At the front of every book he publishes, Mitchell inserts a stern injunction prohibiting the use of his work in exams or tests. I remember my own English teacher alluding to this injunction: I felt at the time that it gave Mitchell an excitingly outlaw quality. Now, I regret to say, I wonder if it may have been crafty marketing. “It’s very bad marketing,” he insists. “I see my friends getting paid very well to “do” enormous educational rallies, and I’m not invited because I’m not on the National Curriculum…

“I think that tests and exams dominate education and squash it. They’re an educational experiment that has failed dismally.”

Mitchell holds other radical views. He’s well known as a pacifist, for instance.

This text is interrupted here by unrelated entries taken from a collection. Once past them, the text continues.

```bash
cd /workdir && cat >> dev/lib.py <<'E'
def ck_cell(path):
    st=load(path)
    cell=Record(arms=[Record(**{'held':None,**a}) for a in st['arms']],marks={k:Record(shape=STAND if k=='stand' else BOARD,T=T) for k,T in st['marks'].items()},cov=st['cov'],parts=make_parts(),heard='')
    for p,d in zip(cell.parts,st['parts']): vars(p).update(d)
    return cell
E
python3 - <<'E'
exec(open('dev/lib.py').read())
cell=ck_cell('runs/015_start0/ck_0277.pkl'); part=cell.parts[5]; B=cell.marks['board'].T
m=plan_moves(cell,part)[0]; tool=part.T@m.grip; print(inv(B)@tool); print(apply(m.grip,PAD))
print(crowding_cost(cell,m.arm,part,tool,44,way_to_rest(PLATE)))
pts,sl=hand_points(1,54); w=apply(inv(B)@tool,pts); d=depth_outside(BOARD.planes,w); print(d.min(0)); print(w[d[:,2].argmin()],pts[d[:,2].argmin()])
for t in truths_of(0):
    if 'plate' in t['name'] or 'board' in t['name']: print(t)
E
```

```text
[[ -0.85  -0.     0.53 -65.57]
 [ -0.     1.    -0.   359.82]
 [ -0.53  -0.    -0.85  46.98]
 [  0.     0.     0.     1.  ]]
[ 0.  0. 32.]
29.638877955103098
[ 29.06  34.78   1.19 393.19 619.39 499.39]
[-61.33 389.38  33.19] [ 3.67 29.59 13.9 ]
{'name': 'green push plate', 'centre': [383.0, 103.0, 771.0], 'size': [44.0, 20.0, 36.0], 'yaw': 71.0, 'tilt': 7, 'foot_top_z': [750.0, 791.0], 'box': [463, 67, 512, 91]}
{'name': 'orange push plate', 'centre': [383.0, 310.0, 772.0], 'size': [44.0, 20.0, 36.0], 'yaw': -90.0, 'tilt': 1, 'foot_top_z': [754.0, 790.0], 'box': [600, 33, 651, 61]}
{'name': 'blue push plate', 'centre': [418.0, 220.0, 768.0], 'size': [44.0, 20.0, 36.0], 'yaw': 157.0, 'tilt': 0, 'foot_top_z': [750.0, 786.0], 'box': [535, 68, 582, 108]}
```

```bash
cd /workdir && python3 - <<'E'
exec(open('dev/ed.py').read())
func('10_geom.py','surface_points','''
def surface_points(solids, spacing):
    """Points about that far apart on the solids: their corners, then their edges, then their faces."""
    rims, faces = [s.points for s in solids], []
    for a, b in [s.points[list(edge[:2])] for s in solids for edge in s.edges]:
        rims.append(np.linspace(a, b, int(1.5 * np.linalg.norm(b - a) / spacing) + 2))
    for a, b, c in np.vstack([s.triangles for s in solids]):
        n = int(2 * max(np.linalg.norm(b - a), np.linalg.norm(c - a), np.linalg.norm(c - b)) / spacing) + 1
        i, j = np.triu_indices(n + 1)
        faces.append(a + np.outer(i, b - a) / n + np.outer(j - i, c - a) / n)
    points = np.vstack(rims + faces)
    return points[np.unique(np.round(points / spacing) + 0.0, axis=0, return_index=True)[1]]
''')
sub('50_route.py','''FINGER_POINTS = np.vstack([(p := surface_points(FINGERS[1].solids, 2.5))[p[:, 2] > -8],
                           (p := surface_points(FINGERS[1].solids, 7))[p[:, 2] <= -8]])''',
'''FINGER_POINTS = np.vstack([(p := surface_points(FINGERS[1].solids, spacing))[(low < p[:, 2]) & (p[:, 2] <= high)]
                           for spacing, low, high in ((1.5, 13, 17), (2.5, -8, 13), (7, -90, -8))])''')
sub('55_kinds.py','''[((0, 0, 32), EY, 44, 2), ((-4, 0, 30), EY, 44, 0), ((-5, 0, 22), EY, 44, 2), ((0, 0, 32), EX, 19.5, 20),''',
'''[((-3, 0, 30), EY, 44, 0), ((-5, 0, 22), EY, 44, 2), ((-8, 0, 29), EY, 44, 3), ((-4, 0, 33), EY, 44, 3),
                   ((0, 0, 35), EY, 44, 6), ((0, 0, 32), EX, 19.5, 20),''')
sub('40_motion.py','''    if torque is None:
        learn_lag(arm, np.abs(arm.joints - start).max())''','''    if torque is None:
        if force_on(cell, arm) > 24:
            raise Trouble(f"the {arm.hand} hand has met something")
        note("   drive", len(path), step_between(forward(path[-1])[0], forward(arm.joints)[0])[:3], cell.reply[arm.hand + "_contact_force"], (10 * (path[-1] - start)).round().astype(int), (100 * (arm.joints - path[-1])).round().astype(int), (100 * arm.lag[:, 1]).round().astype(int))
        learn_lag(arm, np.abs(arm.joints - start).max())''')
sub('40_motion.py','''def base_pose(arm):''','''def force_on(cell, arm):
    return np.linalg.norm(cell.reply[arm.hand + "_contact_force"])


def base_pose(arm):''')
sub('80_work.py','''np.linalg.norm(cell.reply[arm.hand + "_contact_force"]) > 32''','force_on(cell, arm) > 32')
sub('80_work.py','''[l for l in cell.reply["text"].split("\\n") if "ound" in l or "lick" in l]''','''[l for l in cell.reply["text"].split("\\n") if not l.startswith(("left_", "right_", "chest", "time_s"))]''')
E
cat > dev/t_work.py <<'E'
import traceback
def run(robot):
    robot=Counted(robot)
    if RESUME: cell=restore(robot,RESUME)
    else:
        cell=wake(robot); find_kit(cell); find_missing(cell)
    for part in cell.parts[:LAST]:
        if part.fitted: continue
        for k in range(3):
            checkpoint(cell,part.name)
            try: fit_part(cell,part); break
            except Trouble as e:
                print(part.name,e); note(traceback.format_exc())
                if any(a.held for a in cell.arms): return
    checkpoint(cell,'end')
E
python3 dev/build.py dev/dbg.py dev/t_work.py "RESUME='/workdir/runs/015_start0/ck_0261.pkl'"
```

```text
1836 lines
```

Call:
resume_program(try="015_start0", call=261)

His latest collection of poetry features on its cover an aerial view of some of the two million people who marched against the war in London early last year. Mitchell was one of the speakers who addressed them in Hyde Park.

The title of that collection, The Shadow Knows, alludes to his appointment, by the socialist magazine Red Pepper, to work as Shadow Poet Laureate. As such, he has openly attacked the work of the official laureate, his former friend Andrew Motion. One attack reads in part like this: “I see the Laureate’s work like this:/ A long thin streak of yellow piss.” Which seems to confirm that people who are engagingly childlike can also be unappealingly childish.

Mitchell insists he was attacking the institution of poet laureate as much as Motion himself, but his loathing of the post seems to have developed late in life because in his previous collection of poems he wrote with great affection about the former incumbent, Ted Hughes.

“The official elegy for princess Margaret was the final straw,” hs says, by way of not-entirely-convincing explanation. “There had to be an antidote: a poet who would stalk the powerful and the pretentious. I don’t think poets should take titles, only joke titles.” So saying, Hampstead Heath’s champion of pantomime dubs me Shadow Poet Laureate too, right there in his sitting room. Is it possible? Is that great honour really mine? Oh yes it is. But, oh no it isn’t: “There are hundreds of us,” Mitchell adds conspiratorially. “We’re everywhere.”